This review comes from Digitally Downloaded.
review When it came time to head down to the local game store and pick up my copy of Disney Infinity, the only platform that made sense to me was the Nintendo Wii U. Not because the Gamepad is used in any special way (it isn’t), but for the same reason that the same magic that made Disney such a special company when Walt was in charge is the magic that makes Nintendo games so compelling.
Both companies share a love of timeless stories that attract both young and old. Both companies have a heritage of unrelenting focus on quality, and both companies are responsible for the kind of fairy tales that captures children young and then continue to delight them through their adult lives. So it seemed natural for me to pair Disney to Nintendo when it came to playing this, Disney’s most important game to debate.
With development costs in excess of $100 million, Disney Infinity is a game that could really afford to fail.
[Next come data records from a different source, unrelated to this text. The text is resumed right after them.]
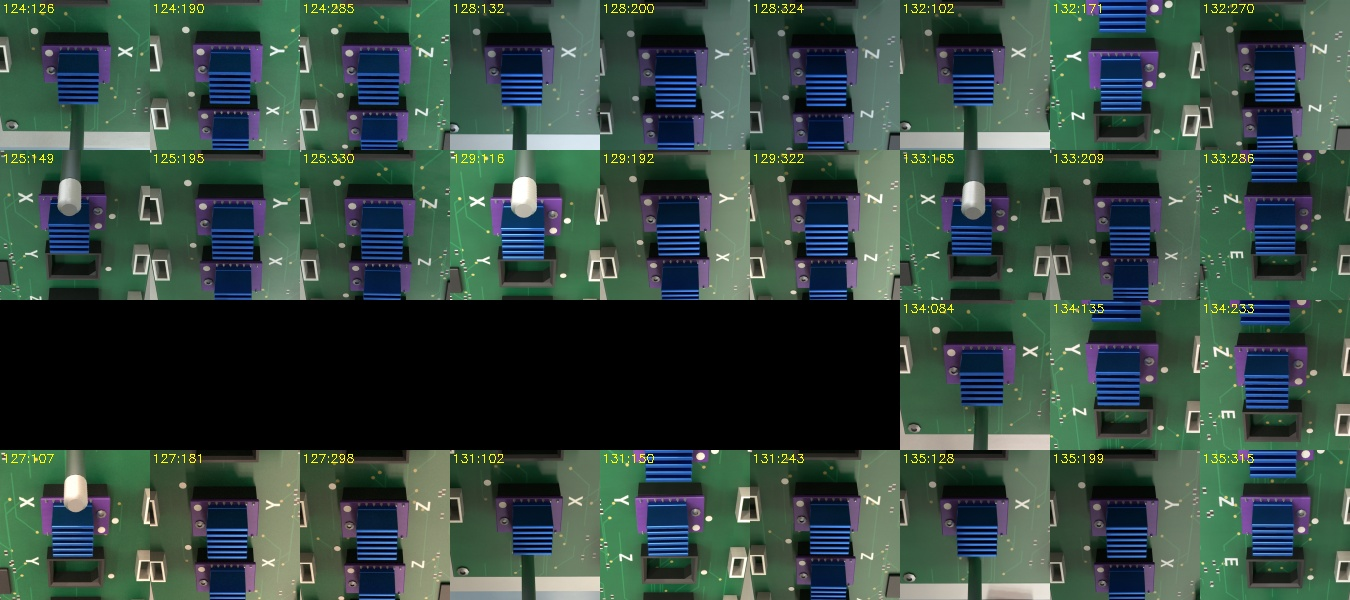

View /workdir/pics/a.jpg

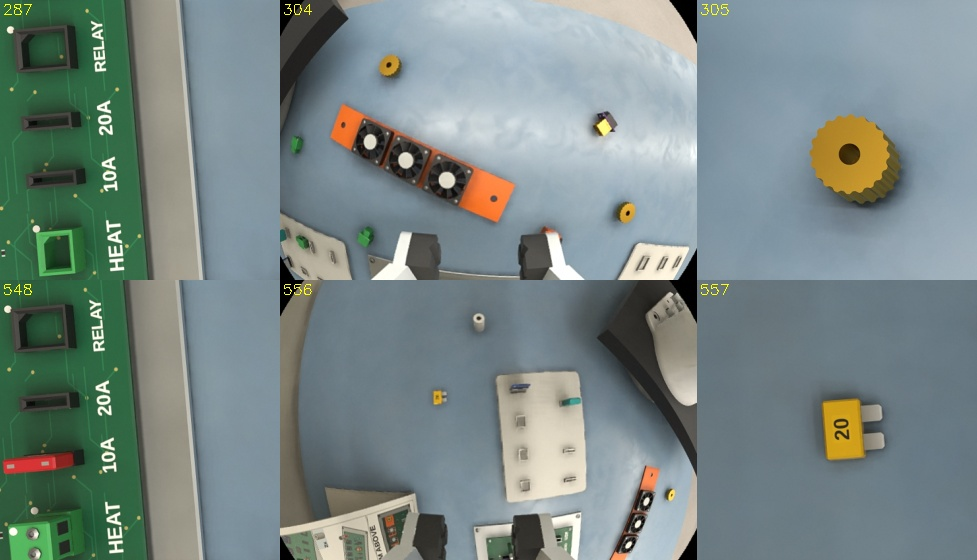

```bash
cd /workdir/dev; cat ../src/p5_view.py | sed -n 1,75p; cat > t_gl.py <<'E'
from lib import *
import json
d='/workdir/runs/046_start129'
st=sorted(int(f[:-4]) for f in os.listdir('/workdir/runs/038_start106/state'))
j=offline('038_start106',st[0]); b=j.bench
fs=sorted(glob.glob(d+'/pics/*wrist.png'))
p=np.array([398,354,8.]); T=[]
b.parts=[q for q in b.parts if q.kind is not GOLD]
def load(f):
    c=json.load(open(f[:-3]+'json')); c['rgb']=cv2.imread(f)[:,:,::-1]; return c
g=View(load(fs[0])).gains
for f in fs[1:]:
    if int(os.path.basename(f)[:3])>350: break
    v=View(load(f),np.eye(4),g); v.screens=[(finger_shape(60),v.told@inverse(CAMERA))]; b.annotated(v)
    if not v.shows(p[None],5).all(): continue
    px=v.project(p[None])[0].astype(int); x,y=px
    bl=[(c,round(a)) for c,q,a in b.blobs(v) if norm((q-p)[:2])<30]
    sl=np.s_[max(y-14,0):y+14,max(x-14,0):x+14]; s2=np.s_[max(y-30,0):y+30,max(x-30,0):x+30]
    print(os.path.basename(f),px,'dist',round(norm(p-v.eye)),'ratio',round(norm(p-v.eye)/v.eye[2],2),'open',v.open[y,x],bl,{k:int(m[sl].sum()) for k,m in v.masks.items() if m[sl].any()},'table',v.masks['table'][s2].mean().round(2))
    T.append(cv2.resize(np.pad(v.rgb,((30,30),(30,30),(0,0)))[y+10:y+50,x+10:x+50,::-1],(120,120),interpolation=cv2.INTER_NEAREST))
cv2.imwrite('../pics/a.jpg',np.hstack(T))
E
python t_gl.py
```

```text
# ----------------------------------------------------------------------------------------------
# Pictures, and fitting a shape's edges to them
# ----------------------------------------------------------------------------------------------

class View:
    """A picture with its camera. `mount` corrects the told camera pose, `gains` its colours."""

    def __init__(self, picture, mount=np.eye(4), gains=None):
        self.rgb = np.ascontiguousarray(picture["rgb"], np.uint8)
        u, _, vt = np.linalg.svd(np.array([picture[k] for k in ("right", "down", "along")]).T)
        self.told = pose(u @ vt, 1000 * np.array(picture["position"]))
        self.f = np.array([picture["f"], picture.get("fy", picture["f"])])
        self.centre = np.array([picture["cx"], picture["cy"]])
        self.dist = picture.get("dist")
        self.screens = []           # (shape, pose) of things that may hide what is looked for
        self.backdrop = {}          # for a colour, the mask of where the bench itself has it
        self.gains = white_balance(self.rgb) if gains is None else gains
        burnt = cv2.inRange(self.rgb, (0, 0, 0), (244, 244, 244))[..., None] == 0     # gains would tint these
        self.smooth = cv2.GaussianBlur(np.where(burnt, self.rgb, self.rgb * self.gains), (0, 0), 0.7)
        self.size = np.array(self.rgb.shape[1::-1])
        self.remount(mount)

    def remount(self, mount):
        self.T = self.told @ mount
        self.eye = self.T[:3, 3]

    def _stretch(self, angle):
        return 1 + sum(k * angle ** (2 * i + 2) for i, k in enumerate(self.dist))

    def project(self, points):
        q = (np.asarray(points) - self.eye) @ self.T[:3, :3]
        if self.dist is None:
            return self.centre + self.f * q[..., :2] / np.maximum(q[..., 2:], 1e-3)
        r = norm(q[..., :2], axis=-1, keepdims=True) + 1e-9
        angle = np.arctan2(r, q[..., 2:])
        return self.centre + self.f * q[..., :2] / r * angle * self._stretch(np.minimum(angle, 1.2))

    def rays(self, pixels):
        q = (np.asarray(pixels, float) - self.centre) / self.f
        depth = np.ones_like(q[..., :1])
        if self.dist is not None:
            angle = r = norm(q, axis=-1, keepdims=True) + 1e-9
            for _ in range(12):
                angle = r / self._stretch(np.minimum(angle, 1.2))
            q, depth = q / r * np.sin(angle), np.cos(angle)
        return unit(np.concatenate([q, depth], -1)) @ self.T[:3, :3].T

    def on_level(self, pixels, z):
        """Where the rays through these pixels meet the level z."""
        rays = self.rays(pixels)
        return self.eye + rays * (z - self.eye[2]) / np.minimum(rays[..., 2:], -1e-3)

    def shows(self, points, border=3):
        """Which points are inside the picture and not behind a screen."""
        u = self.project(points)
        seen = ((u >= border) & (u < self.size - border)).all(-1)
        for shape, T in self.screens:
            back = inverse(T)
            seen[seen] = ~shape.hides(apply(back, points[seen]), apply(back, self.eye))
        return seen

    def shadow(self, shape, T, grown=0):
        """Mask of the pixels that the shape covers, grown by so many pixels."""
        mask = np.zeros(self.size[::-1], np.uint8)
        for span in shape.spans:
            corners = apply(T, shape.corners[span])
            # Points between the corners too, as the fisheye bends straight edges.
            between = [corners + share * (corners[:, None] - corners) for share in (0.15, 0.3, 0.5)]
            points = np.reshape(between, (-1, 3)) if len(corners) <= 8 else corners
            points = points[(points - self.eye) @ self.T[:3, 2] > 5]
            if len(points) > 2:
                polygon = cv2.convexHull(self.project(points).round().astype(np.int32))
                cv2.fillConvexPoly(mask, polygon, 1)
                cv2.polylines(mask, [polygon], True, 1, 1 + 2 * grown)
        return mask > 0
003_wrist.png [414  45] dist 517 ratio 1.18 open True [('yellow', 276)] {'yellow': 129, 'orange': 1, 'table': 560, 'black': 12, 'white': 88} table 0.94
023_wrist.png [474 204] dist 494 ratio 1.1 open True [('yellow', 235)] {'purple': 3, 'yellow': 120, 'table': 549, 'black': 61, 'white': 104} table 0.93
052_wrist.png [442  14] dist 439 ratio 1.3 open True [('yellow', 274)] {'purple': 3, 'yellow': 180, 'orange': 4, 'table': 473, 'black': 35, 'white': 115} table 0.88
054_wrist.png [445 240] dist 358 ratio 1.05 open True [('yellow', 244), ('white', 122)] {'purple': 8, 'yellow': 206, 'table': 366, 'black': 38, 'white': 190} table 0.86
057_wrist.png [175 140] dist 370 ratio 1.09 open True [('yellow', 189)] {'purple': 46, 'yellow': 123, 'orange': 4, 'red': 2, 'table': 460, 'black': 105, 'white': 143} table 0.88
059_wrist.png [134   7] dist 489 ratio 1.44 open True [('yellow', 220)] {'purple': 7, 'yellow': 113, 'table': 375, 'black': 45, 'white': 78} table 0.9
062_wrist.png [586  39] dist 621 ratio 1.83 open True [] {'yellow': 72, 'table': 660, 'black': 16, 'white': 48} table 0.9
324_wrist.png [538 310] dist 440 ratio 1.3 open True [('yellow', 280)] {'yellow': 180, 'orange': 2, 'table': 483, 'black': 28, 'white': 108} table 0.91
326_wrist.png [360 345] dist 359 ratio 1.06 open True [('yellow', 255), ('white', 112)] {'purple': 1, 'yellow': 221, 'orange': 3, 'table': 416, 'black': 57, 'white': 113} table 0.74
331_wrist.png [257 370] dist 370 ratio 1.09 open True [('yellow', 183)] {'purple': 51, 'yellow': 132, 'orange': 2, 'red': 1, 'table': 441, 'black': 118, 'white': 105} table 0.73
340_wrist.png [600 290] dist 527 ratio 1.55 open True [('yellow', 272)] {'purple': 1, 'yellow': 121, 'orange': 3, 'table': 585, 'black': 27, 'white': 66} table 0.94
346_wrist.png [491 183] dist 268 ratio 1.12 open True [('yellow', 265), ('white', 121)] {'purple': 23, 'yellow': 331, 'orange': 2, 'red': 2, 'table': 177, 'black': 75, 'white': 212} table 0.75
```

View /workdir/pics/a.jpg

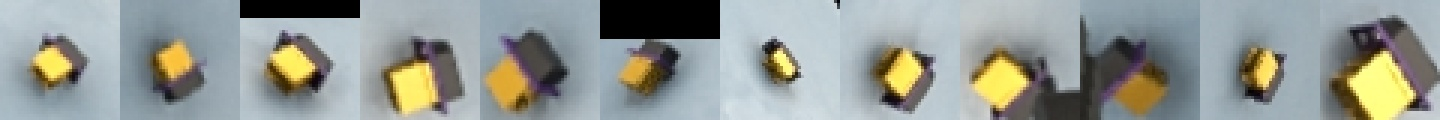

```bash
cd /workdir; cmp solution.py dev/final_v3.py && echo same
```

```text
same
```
But by the same token there was never any real risk of it failing; for Disney Infinity is not just a game, it’s a franchise into itself with physical miniatures being an integral part of the experience. Buy into Disney Infinity and there’s every chance you’ll then shell out the $200 AUD extra it would take to buy all the miniatures and get the full game experience. If you’re a Disney fan and you don’t even own a game console you’re probably going to buy a handful of these miniatures as well, because they are incredibly well made and would fit in nicely with the collection of classic Disney goods that come back from a trip to Disneyland.
And in this game Disney has created a platform for future revenue. All it would take is the release of a Star Wars, Marvel or Mickey set of miniatures to sell a few million more copies of the game, and then there’s a massive backlog of “lesser” Disney characters and films to draw on – think Donald, The Nightmare Before Christmas, Dumbo, Fantasia – every single one of these franchises has a proud tradition with a fanbase that will buy into the game to experience. Suddenly that $100 million investment makes sense for with Disney Infinity Disney has come up with a product that can have a pipeline of steady revenue for years.
With a total cost of a couple hundred dollars naturally some people have raised questions on whether the game can possibly be worth that investment. In short, it is. Each physical miniature summons the corresponding character into the game world associated with it when placed on a board that comes packed in with the game. The miniature for Jack Sparrow will bring up the Caribbean and Jack Sparrow in-game, for instance. Each of these game worlds comes with an adventure that lasts between 5-10 hours of play and so, the basic set that comes with Monsters Inc, The Incredibles and the Pirates of the Caribbean worlds it 20 or so hour’s worth of content, then, and the additional characters from other Disney franchises all add additional content – so if you think of them as physical DLC the price tag starts to make more sense.
This price also buys access to the Toy Box, which is basically what it sounds like. Players are left free to design and populate their own environments however they feel fit to – kind of like a Disney version of Lego, really. Playing through the main game’s levels unlocks content in this Toy Box, but given there are over 1000 objects to populate the Toy Box, unlocking everything would be a grind. Thankfully for the less committed players it’s possible to buy these objects directly courtesy of packs of “discs” that can be bought and then zapped into the game in the same way that the miniatures are.
While clearly designed to be accessible to children and nowhere near as rich or deep as other games that have player-generated content like LittleBigPlanet, this Toy Box is the highlight of Disney Infinity. The game itself is well-made and all the levels are fun variations of action platformers with unique features appropriate to their respective franchises built in; the Pirates levels feature ship combat, for instance. But the most fun is in the Toy Box, where creativity rules and creating intricate monuments to Disney ingenuity is impossible to resist spending hour after hour in. I literally cheered when I unlocked the Scrooge McDuck money vault.
Equally impressive is the game’s second screen experience. By that I don’t mean the Wii U Gamepad, which is almost completely underutilized. The second screen I’m referring to here is the iPad, with Disney planning a couple of applications that link in to your “main game” account. For instance, you’ll be able to build Toy Box environments on your iPad, and then come back home and play on it on your console. Disney’s goal is to build a game infrastructure that travels everywhere with you, and that second screen experience certainly helps realise that ambition.
There’s a couple of fun little minigames for multiplayer, and if you have two miniatures from the same set then it’s possible to co-op the way through the story modes. Given that the game was designed so parents and children can play together this local co-op capability is especially compelling. I hope the picture that is being painted here is that Disney Infinity contains a wealth of content to justify its asking price, because it really does, and even more excitingly, it’s endlessly expandable, with the only real limit being Disney’s near-bottomless archives.
Disney Infinity also looks great, in a very Disney sense of the word, and each of the environments in the the game have their own original storylines; they’re simple, but they’re Disney.
And that’s what Disney Infinity is – it’s a giant love letter to everything Disney, a collector’s dream and a parent’s nightmare. It’s expensive to own everything (though not necessary to buy anything beyond the starter set to enjoy yourself immensely), but it offers unbounded creativity and one of the finest and most accessible virtual toy boxes you’ll ever experience in the games industry. The potential for this game to expand even further into the future is truly exciting.